Beberapa jenis tindakan yang dapat dilakukan:
Artroplasti
Artroplasti adalah tindakan yang dilakukan untuk mengganti sendi yang ada
dengan prostesis. Tindakan ini dilakukan apabila modalitas terapi lain tidak
efektif. Pergantian sendi total adalah pilihan terapi terbaik untuk mengatasi
nyeri dan mengembalikan fungsi sendi. Prostesis yang dapat digunakan
berbahan plastik ataupun logam dan dapat bertahan hingga 10-15 tahun apabila
tidak ada komplikasi. Contoh artroplasti adalah total knee replacement dan total
hip replacement.
Osteotomi
Osteotomi adalah tindakan membuang sebagian dari tulang untuk memperbaiki
fungsi sendi dan menghindari/menunda artroplasti. Ostetomi dilakukan pada
pasien < 60 tahun dengan sendi panggul ataupun lutut yang mengalami kelainan
bentuk.
Artroskopi
Artroskopi adalah tindakan yang lebih tidak invasif, umumnya dilakukan pada
lutut. Indikasi dilakukan artroskopi adalah kerusakan ligamen dan meniskus
pada lutut. Dalam pengobatan OA sendiri, artroskopi dinilai kurang memiliki
manfaat. [1,17,22]
Gambar: Gambaran radiologis sebelum dan sesudah artroplasti mata kaki total
primer pada wanita usia 42 tahun.
Edukasi dan promosi kesehatan osteoarthritis (OA) merupakan salah satu
komponen terpenting dalam tatalaksana. Pencegahan terhadap OA juga
sebaiknya dilakukan sejak dini, terutama pada pasien yang memiliki faktor
risiko. Edukasi pasien OA yang harus dilakukan adalah:
 Penjelasan perjalanan dan karakteristik OA yang tidak dapat sembuh
 Edukasi mengenai efek samping obat, terutama AINS dan Tramadol
 Edukasi mengenai tanda bahaya (red flags)
 Edukasi mengenai pilihan terapi
 Edukasi mengenai penggunaan alat bantu gerak
Pencegahan dilakukan dengan modifikasi gaya hidup (olahraga, penurunan
berat badan, dan diet rendah kalori). Progresifitas penyakit dan komplikasinya
dapat dihambat dengan fisioterapi dan modifikasi gaya hidup. Kontrol rutin
perlu diperlukan selama 1 tahun sekali atau sesuai dengan kesepakatan dokter
dengan pasien. Tes laboratorium untuk cek fungsi hati dan ginjal dilakukan
setiap 3-6 bulan sekali setelah pengobatan. Pasien harus segera kontrol apabila
mengalami perburukan gejala (mengalami nyeri berlebih hampir setiap hari
dalam 1 bulan) atau nyeri tidak membaik dengan obat-obatan yang diberikan

KOMPLIKASI
Komplikasi yang dapat terjadi pada OA antara lain adalah:
 Penurunan kualitas hidup karena adanya hambatan dalam melakukan
aktivitas sehari-hari akibat nyeri dan peradangan
 Gastropati AINS : gastritis dan gastroesofageal reflux disease (GERD)
 Nefropati AINS
 Efusi sendi akibat artrosentesi atau injeksi intra-artikular
 Stenosis spinal [21]

PROGNOSIS
osteoarthritis (OA) dapat baik apabila penyakit dapat ditemukan pada tahap
kerusakan yang dini. Sampai saat ini belum ditemukan penatalaksanaan yang
dapat menyembuhkan osteoarthritis secara definitif, dan penyakit ini sering
menimbulkan hendaya pada aktifitas sehari-hari.

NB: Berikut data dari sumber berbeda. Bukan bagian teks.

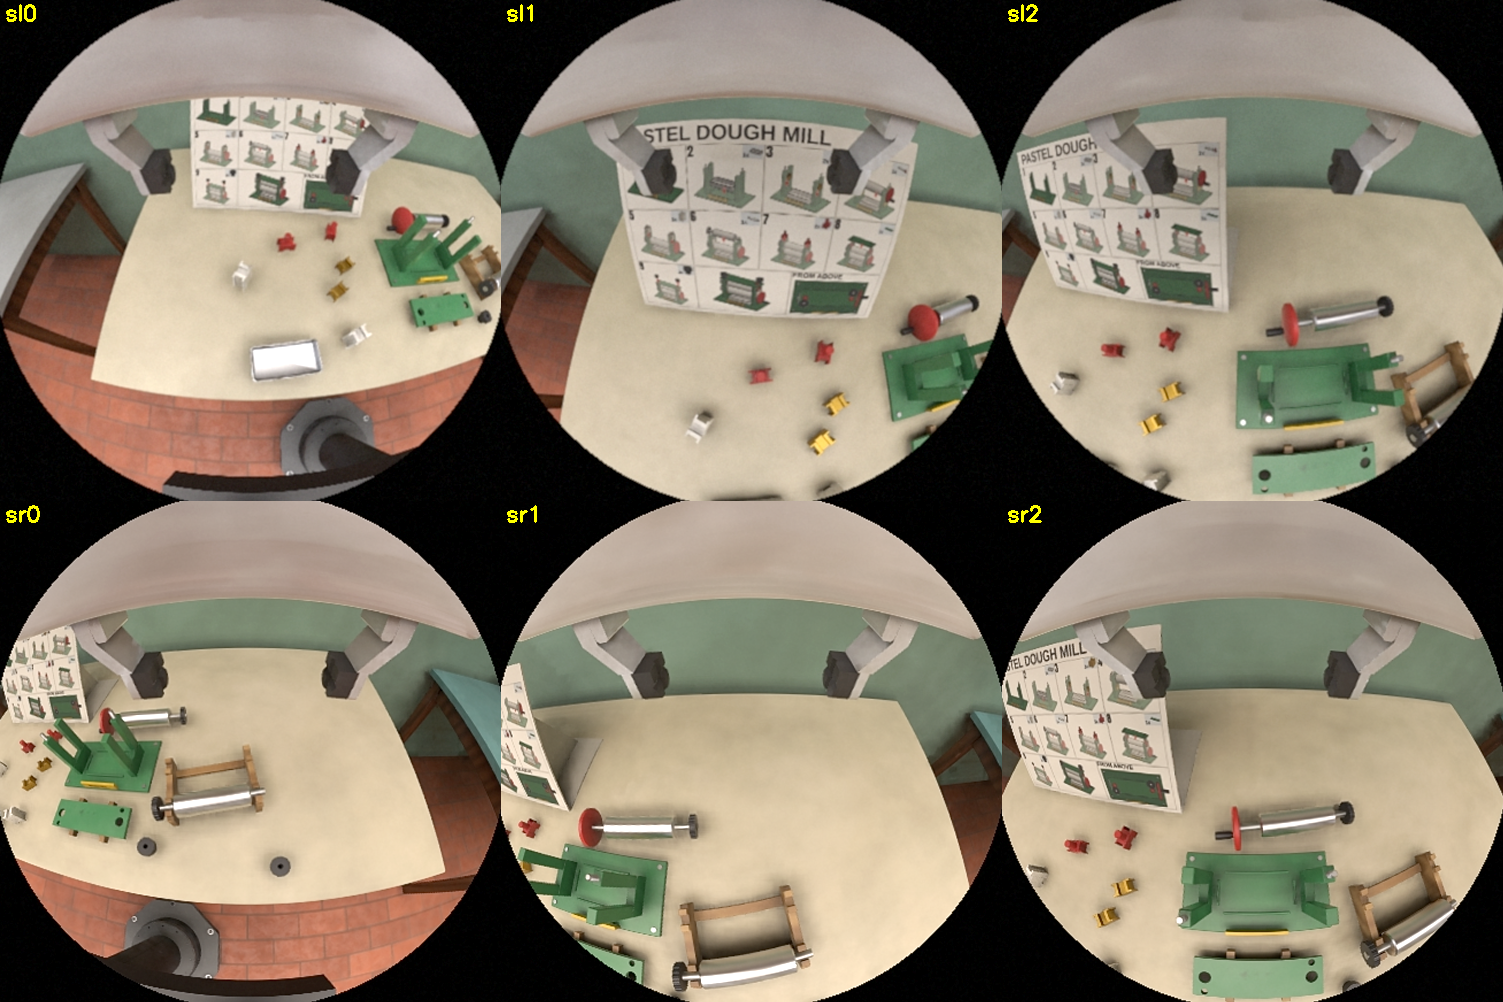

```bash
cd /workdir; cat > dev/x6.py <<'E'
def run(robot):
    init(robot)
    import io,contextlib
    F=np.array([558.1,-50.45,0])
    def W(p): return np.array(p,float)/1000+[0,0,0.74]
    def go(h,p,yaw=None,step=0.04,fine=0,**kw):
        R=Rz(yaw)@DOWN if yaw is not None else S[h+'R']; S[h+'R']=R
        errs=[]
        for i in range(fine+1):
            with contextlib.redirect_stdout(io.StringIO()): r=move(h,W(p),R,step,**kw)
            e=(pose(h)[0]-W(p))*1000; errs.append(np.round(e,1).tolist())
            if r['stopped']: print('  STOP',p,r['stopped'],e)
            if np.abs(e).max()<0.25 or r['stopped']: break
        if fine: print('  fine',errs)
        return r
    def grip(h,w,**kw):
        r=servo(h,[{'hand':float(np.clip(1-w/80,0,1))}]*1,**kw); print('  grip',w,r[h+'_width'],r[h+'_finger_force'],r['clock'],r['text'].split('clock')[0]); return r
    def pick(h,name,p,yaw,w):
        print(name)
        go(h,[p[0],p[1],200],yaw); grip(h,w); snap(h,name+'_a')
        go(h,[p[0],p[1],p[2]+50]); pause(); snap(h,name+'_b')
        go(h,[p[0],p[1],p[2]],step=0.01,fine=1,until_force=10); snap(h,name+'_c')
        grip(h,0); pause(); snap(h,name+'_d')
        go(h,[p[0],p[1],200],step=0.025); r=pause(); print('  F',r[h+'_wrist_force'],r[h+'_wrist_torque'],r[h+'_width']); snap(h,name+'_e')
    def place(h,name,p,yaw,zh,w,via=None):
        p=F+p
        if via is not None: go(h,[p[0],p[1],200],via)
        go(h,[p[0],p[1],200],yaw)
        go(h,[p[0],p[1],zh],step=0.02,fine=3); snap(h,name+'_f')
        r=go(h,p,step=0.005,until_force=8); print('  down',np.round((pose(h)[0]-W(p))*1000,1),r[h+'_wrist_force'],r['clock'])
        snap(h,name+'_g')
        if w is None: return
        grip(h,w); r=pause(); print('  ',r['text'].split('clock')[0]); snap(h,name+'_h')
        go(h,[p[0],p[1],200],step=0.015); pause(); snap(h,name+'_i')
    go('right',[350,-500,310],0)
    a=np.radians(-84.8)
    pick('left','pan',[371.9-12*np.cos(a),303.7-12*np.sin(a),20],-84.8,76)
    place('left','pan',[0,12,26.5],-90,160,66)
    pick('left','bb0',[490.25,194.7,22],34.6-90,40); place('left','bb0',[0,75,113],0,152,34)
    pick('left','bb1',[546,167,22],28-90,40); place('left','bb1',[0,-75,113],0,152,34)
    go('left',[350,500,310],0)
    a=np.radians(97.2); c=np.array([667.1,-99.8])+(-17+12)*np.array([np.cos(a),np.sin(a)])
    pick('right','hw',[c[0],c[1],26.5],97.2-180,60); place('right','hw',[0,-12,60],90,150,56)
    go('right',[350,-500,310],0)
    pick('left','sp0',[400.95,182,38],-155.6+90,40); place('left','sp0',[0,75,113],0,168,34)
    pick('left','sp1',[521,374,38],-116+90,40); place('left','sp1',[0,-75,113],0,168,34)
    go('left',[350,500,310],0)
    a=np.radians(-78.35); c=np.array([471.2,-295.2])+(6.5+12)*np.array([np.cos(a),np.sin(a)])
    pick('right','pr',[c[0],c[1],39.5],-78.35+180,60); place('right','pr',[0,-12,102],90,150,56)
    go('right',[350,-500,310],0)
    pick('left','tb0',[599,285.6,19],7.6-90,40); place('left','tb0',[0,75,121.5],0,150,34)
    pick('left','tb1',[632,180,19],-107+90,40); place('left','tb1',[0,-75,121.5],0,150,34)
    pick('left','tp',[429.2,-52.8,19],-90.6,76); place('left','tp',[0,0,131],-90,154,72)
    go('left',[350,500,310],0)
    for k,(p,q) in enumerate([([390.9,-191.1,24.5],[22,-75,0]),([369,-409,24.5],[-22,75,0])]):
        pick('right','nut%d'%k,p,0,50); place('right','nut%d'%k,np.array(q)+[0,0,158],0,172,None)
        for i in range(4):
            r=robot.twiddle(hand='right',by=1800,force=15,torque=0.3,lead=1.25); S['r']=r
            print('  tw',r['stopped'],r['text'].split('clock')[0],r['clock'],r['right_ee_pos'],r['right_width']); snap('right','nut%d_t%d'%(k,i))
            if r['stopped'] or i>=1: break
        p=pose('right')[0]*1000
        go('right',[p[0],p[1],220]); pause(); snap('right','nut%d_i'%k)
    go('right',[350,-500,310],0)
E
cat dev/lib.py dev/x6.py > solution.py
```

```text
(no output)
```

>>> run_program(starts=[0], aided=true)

Osteoarthritis adalah penyakit yang berjalan kronis dan progresif. Sampai saat
ini belum ditemukan metode terapi yang dapat menyembuhkan OA, namun
demikian, modalitas terapi yang ada dapat mengatasi keluhan, menghambat
progresifitas penyakit, dan menjaga fungsi sendi. Komplikasi akibat obat AINS
sangat sering terjadi dan dapat memberatkan gangguan kualitas hidup.
Prognosis pasien lebih baik jika dilakukan penggantian sendi total.[21]